Surgeon pitches gear with built-in tourniquet
Posted : Wednesday Dec 26, 2007 6:19:55 EST
RICHMOND, Va. — While Dr. Keith Rose was an Army surgeon in the Middle East, he watched a colleague bleed to death when a truck in his convoy was hit with a rocket-propelled grenade.
His comrade took shrapnel through the thigh, and the frame of the truck was so mangled Rose could only sit and talk to him while he took his last breath.
“It really kind of frustrated me,” said Rose, who now does tactical medicine consultation and medical work overseas. “You’re sitting there holding a tourniquet and we couldn’t get it to him.”
Once back in the U.S., Rose approached BlackHawk, a Norfolk provider of military and law enforcement gear, with an idea to create clothes with built-in tourniquets, devices used to control bleeding in injured limbs.
“No matter how good the tourniquet is, if you can’t get it on the person at the right time, it doesn’t work,” Rose said. “It’s something that is so basic, so cost effective and so overwhelmingly life-changing.”
The system being tested for use in military uniforms, called Warrior Wear, has eight tourniquets — two in each sleeve and each pant leg.
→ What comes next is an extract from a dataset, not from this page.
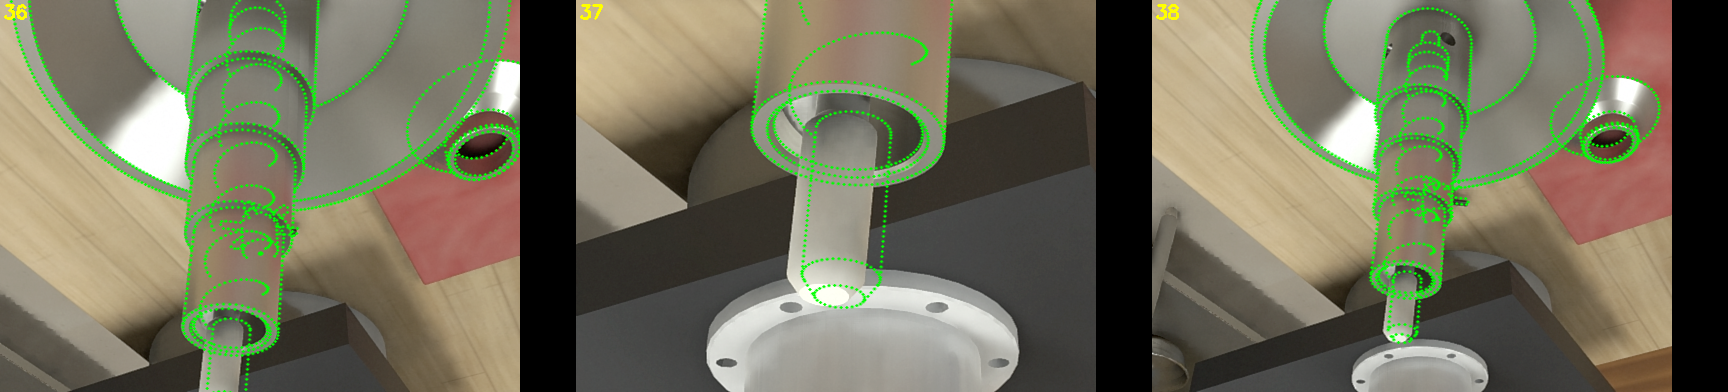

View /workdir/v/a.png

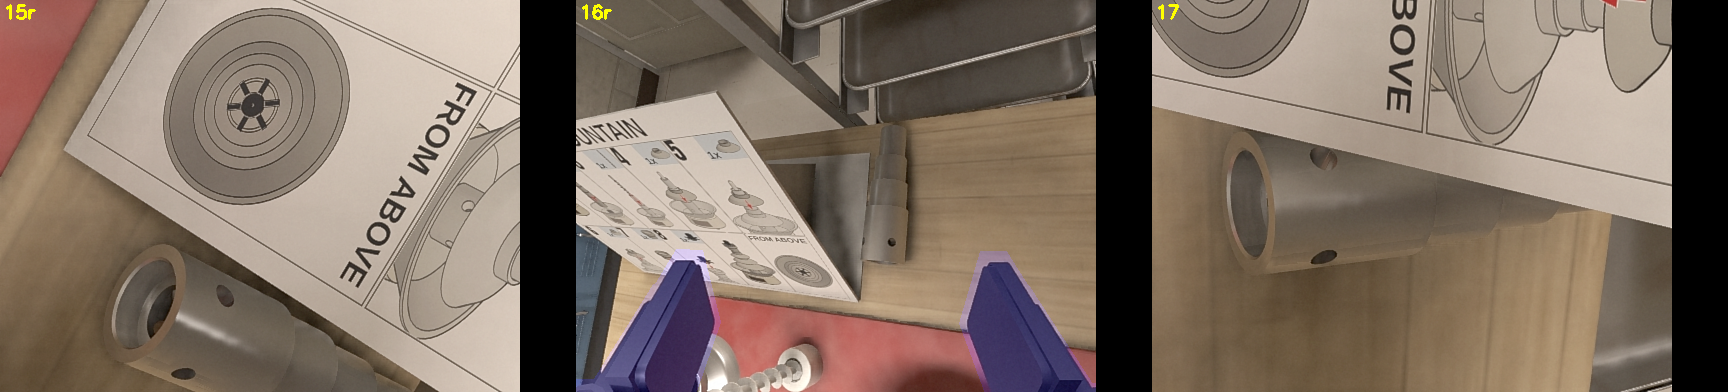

It is expected to retail for less than $200, but the military cost would depend on things like volume, the company said.
Military officials agree having readily accessible tourniquets is important.
“Tourniquets have allowed many people with devastating injuries to come back that in another time and another place would have died,” said Col. Patricia R. Hastings, director of the Army’s Department of Combat Medic Training based at Fort Sam Houston, Texas. “If you can save a medic a few minutes of time so he can concentrate on saving your life. It has great possibilities.”
And with the concept of battlefields changing, Rose said the system is more vital than ever.
“The way wars are fought now, there’s no defined lines of engagement,” Rose said. “The average cook could be hit with a rocket attack while he’s carrying potatoes to the mess hall.”
Advances in body armor have made protecting the core of a body easier, but more than 60 percent of injuries in military and law enforcement conflicts today are to the extremities, said Terry Naughton, director of industrial security at BlackHawk.
Naughton said 10 percent of deaths are from injuries where blood loss was uncontrollable.
“We are confident that the day that this hits the field, that lives will be saved,” Naughton said. “And if we save one person, we’ve done our job.”
BlackHawk was founded in 1993 by Mike Noell, a former Navy SEAL who fought in the 1991 Persian Gulf War.